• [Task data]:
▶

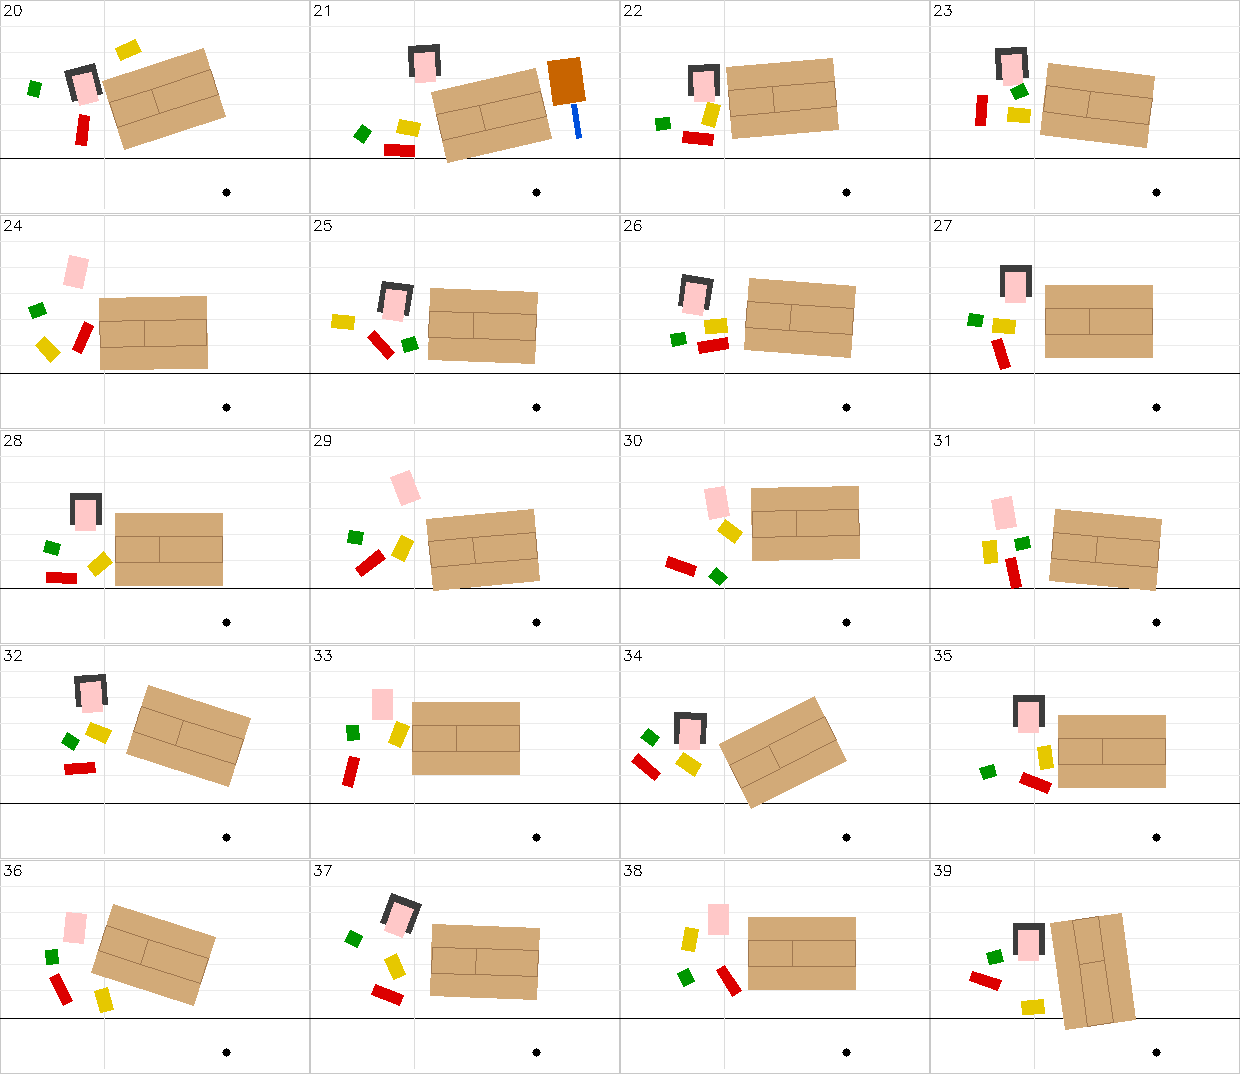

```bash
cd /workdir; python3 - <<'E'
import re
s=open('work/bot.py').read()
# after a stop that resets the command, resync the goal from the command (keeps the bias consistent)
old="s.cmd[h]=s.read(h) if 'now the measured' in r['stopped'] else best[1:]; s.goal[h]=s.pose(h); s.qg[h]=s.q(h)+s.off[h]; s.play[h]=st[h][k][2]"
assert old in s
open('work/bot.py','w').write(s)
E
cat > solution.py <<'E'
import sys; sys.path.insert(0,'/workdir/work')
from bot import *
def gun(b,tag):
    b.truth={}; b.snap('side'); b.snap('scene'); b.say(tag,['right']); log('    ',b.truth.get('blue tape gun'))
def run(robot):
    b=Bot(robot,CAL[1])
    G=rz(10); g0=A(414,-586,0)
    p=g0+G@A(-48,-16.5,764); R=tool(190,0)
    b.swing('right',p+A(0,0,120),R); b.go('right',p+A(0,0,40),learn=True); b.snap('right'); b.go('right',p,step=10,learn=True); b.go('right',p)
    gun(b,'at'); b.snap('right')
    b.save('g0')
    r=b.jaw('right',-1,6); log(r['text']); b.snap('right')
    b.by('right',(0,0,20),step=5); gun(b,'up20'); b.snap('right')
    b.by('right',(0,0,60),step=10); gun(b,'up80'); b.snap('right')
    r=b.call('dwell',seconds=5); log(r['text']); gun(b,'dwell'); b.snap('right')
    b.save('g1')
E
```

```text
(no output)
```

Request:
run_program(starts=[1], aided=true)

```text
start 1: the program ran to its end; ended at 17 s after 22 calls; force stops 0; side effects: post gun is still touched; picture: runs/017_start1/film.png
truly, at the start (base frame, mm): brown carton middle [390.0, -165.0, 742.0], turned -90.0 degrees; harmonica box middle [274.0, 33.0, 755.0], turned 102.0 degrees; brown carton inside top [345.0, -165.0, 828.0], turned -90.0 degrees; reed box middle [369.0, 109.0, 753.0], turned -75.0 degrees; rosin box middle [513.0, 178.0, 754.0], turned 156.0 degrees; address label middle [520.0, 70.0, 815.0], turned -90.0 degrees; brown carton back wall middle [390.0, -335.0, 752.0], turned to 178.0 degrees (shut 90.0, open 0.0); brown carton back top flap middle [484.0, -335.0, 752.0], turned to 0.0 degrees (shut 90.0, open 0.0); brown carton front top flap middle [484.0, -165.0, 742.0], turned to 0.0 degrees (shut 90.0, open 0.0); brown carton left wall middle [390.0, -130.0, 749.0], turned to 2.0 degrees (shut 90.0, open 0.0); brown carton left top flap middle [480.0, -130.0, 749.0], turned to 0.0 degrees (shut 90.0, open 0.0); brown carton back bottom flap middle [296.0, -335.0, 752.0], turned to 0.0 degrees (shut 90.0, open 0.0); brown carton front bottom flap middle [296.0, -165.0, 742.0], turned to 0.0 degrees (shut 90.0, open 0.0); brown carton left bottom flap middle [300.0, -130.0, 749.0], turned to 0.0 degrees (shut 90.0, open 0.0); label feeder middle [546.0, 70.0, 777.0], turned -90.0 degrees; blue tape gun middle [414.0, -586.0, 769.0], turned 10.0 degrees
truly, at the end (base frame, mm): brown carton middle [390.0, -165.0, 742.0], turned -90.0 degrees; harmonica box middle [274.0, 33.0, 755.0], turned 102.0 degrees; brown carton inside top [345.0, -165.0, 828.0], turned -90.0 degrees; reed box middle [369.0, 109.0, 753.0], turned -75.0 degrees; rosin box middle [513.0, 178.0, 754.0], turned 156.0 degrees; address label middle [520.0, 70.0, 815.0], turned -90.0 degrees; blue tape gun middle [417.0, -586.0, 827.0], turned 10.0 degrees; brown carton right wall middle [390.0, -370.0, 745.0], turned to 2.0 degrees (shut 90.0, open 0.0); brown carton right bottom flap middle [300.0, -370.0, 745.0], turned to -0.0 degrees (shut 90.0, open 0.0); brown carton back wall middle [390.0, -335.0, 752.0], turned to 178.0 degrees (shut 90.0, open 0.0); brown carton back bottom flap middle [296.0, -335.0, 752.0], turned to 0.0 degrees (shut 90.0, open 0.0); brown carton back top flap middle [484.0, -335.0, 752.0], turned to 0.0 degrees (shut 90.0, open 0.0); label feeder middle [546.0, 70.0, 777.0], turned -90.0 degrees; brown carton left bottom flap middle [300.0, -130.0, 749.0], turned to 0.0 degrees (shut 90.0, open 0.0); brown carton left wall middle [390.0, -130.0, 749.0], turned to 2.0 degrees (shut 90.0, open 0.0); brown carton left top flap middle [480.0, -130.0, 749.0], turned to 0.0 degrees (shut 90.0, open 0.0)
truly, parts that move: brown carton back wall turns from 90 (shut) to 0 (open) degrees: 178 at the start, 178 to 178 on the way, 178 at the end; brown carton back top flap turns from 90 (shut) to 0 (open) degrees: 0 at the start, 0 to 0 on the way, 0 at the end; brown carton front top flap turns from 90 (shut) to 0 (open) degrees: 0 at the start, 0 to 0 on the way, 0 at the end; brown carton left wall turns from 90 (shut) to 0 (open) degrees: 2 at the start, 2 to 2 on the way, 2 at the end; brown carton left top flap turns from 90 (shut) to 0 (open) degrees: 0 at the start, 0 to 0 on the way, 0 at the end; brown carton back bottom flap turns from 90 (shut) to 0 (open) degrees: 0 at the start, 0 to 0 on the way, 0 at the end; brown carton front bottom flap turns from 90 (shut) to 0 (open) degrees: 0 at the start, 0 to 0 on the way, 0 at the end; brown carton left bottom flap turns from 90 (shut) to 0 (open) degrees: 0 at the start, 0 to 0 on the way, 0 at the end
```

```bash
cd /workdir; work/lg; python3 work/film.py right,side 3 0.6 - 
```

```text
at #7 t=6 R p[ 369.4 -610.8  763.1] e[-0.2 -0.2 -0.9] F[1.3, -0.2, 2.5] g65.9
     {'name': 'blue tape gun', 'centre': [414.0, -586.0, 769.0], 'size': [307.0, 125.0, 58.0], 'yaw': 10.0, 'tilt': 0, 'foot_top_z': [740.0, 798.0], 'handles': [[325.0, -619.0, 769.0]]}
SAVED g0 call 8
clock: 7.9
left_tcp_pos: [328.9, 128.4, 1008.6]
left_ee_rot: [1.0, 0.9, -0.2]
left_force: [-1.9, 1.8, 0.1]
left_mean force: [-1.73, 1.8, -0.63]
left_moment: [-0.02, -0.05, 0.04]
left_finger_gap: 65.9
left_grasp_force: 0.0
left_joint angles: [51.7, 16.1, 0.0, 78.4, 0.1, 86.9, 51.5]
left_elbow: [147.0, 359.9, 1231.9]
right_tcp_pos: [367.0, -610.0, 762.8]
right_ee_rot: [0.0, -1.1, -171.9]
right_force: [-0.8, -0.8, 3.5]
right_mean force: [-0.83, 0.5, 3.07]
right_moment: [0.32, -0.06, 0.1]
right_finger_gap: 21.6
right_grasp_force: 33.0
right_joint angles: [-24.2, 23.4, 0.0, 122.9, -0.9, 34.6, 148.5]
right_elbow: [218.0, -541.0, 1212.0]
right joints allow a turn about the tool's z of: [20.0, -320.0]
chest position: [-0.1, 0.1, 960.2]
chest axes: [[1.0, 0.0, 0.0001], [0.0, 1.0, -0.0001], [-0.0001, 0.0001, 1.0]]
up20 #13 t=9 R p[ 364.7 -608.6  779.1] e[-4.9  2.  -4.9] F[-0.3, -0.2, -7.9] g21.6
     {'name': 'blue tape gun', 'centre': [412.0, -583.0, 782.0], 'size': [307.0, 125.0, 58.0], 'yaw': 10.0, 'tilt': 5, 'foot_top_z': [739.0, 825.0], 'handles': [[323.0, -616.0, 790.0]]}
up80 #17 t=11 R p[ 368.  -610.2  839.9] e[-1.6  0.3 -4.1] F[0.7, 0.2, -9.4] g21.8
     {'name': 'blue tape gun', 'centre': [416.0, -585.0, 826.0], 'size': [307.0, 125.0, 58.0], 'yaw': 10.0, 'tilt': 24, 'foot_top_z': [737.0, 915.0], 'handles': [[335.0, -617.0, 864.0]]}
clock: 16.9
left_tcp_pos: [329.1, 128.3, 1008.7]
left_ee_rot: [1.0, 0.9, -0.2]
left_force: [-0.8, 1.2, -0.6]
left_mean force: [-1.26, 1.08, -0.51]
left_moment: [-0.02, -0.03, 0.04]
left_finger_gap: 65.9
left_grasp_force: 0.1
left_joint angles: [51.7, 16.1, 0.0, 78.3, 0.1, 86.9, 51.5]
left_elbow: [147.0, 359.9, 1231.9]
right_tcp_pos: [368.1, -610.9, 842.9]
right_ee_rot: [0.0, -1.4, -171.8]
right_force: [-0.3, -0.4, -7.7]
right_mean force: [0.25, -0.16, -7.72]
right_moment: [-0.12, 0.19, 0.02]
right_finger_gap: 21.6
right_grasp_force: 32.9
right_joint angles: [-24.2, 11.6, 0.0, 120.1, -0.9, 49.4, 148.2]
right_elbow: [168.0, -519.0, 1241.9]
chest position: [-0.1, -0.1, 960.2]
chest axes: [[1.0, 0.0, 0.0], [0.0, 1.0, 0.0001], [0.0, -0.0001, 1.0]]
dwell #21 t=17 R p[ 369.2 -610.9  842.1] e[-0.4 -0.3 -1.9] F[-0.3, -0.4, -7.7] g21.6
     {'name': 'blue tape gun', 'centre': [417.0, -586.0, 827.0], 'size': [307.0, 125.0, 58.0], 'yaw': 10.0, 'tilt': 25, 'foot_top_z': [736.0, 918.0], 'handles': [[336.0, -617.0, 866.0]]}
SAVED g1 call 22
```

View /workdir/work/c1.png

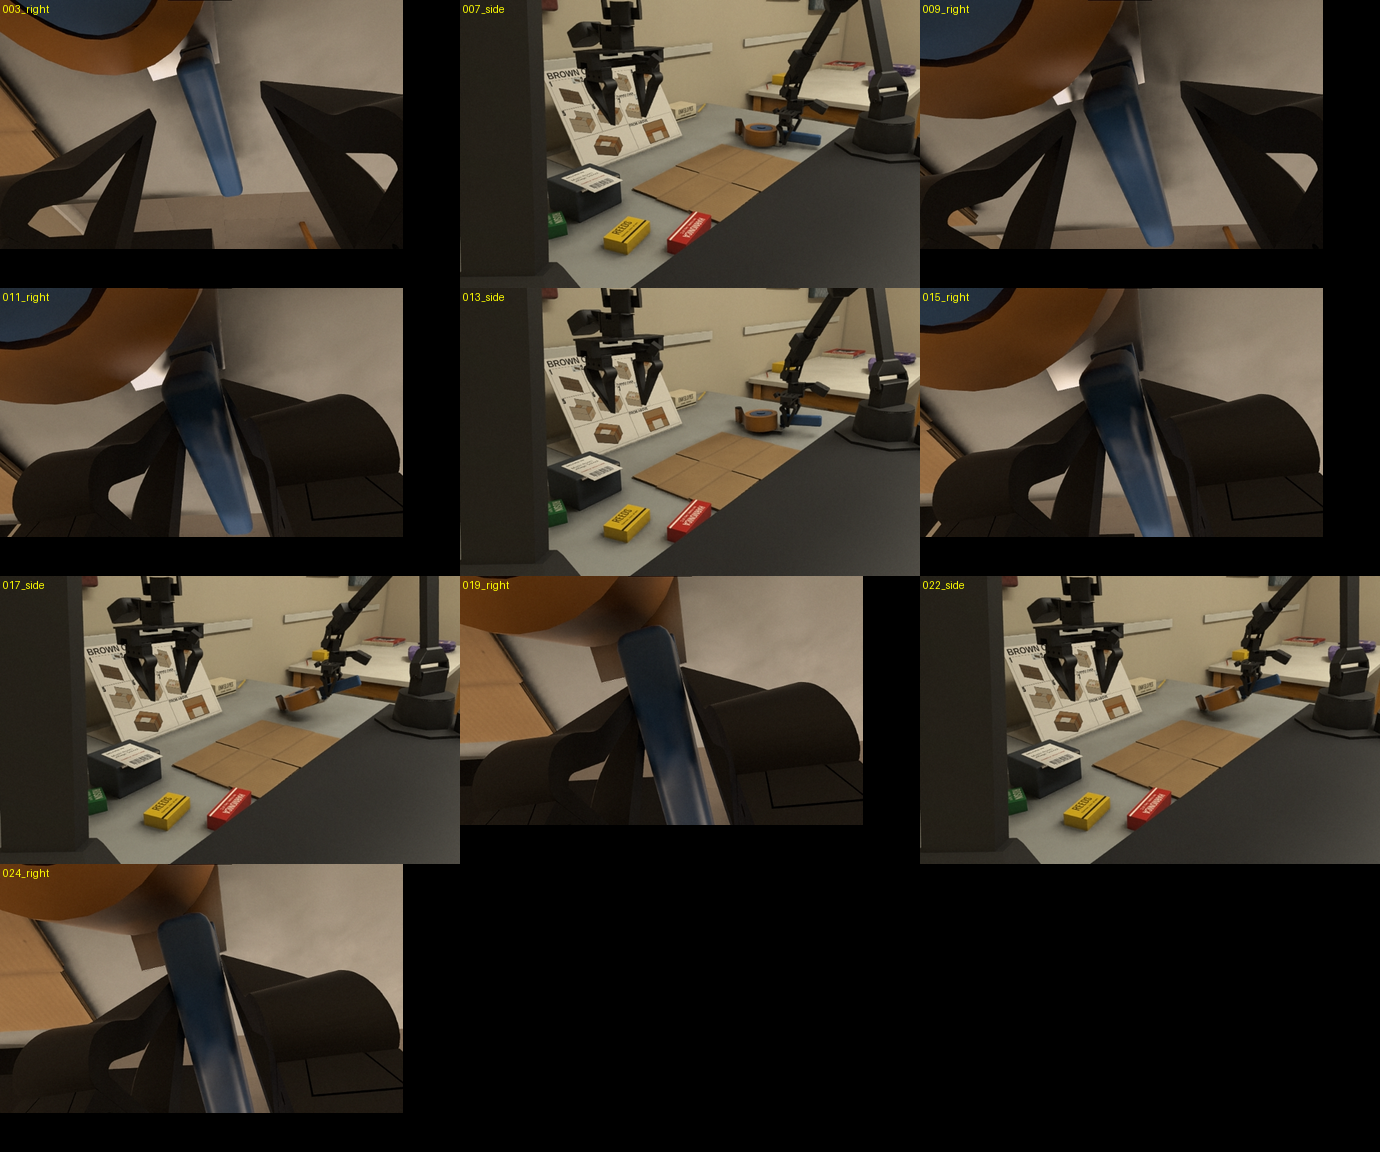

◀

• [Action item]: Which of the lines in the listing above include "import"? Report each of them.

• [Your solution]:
import re
import sys; sys.path.insert(0,'/workdir/work')
from bot import *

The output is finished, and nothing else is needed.